Desta forma, dado o aumento exponencial do número de doentes com COVID-19 por todo o mundo, em março de 2020 foi decretado o nível de pandemia, altura em que Portugal registou os primeiros casos. Pela imprevisibilidade e infecciosidade da doença, as autoridades políticas e de saúde do País foram obrigadas a implementar diversas medidas, tendo-se decretado inclusivamente uma cerca sanitária em Ovar após constatar-se a presença de transmissão comunitária ativa.

O presente relato de prática pretende refletir sobre o exercício da atividade clínica em período de pandemia por COVID-19. Trata-se de um relato de duas internas de medicina geral e familiar de uma Unidade de Saúde Familiar da zona de Ovar, com o intuito de, de algum modo, plasmar aquilo que terá sido a sua atividade assistencial neste período, em que a maioria dos contactos com utentes ocorreram de forma indireta. Com esta publicação pretende-se pensar sobre as dificuldades sentidas e o esforço realizado pela equipa de profissionais de saúde, à semelhança de tantas outras unidades de saúde de Portugal, com o objetivo de promover a manutenção da saúde, prevenção e gestão da doença de uma comunidade, em que os problemas, relativos ou não ao COVID-19, tivessem todos lugar num momento onde a pandemia era aparentemente a prioridade.

Palavras-chave: COVID-19; SARS-CoV-2; Cuidados de saúde primários; Portugal

Abstract

At the end of 2019, the first cases of a respiratory infection caused by a virus appeared in China, which would later be called SARS-CoV-2 by its homology to severe acute respiratory syndrome coronavirus (SARS-CoV). The disease was called COVID-19 (‘COronaVirus Disease identified in 2019’), with nearly 80% of infected patients only presenting with mild or no symptoms. However, due to its infectiousness, the disease quickly spread to all continents, with an overall mortality of up to 5%.

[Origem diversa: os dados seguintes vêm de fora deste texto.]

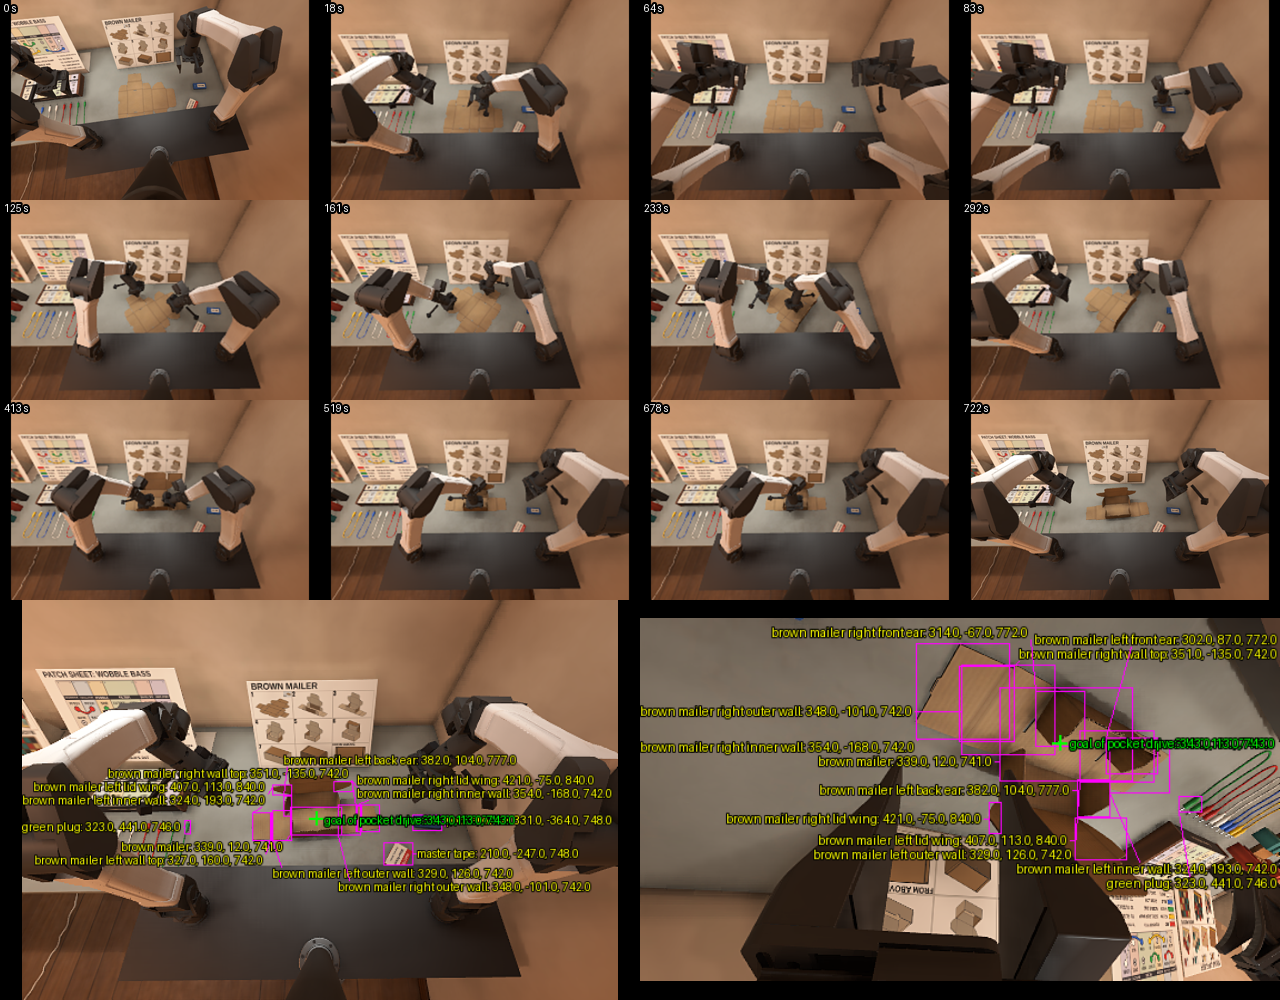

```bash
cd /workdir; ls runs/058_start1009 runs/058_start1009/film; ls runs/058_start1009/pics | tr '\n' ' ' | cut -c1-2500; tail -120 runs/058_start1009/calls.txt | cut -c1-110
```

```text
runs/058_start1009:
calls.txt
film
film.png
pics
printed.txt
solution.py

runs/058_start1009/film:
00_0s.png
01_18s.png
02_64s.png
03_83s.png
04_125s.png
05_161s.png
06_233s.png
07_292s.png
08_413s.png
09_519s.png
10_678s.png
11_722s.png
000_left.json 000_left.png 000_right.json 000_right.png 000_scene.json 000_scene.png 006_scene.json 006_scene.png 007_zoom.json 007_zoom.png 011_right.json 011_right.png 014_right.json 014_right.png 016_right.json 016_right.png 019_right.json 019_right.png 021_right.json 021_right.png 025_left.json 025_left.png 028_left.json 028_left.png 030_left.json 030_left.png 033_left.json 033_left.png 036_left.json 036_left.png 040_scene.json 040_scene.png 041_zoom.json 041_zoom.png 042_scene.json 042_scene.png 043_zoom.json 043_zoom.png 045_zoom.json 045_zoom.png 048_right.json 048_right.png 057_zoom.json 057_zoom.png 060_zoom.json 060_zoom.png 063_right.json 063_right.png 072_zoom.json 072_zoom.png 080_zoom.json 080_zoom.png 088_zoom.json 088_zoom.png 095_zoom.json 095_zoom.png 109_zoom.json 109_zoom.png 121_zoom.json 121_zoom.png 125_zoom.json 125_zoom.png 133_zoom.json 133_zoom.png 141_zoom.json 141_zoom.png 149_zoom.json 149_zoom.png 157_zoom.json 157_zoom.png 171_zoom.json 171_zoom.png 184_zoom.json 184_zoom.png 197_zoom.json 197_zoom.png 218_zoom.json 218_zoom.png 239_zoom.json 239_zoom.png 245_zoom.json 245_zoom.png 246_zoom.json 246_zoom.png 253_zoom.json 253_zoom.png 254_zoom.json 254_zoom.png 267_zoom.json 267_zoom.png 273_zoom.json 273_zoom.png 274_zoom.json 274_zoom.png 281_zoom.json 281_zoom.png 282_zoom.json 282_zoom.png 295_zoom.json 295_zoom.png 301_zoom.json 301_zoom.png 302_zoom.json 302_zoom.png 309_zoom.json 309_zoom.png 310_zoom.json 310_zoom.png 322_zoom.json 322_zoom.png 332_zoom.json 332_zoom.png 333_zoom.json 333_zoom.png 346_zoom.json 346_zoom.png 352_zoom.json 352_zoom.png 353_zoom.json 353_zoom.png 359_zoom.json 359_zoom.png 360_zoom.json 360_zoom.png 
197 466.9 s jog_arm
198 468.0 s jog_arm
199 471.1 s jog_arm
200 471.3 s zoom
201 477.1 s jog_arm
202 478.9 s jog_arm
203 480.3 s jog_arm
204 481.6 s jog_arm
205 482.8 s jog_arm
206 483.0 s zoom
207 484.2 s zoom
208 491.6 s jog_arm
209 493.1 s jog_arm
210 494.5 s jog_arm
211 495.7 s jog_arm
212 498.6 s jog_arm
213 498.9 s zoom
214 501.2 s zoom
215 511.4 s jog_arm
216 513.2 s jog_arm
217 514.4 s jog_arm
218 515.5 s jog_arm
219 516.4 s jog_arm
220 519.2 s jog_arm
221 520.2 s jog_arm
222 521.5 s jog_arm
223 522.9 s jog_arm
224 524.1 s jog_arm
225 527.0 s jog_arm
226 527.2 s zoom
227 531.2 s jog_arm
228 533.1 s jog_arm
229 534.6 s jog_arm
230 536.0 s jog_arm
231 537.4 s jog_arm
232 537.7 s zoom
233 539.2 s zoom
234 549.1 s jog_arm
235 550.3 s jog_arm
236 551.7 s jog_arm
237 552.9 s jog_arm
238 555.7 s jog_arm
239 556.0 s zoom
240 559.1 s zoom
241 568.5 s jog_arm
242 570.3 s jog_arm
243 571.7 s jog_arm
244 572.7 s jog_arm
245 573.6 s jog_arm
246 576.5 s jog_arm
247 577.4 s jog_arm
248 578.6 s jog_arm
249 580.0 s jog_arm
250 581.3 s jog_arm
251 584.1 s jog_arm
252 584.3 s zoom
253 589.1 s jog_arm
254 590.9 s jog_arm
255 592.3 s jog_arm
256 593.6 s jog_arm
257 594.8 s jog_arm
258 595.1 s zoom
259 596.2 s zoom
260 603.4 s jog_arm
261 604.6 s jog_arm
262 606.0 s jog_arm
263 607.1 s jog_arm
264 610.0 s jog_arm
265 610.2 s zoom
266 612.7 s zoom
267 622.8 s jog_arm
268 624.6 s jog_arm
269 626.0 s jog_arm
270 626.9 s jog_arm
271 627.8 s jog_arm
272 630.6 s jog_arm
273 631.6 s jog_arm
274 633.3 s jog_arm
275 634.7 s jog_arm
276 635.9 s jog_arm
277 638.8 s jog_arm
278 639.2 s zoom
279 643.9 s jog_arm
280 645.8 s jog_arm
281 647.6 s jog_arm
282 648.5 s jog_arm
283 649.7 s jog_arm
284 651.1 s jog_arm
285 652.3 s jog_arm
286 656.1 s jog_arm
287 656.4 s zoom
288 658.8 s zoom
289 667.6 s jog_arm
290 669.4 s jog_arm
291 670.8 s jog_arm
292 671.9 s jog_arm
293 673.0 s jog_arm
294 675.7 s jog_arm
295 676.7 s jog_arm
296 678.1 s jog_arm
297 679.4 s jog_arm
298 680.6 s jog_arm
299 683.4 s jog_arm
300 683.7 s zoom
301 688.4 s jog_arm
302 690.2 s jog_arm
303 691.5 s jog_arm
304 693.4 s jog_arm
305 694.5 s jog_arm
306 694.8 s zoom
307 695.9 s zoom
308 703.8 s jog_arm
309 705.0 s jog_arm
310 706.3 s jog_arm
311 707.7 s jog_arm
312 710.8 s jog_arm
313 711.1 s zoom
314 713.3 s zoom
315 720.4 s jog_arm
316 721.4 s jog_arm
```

Thus, given the exponential increase in the number of patients with COVID-19 worldwide, in March 2020 the pandemic level was decreed, at the same time Portugal registered its first cases. Due to the unpredictability and infectiousness of the disease, the political and health authorities of our country were obliged to implement several measures, including a sanitary fence around Ovar after the presence of active community transmission.

This practice report aims to reflect on the clinical practice in a pandemic period by COVID-19. It is a first-person report of two-family medicine residents from a Primary Care Unit in the area of Ovar with the intention, in some way, of shaping what was their activity during this period, in which most of the contacts took place indirectly. With this publication, it is expected to think about the difficulties experienced and the effort made by health professionals, like so many other health units in Portugal, in order to promote the maintenance of health, prevention, and disease management in the community, in which the problems, related or not to COVID-19, had a prominent place at a time when the pandemic was apparently the priority.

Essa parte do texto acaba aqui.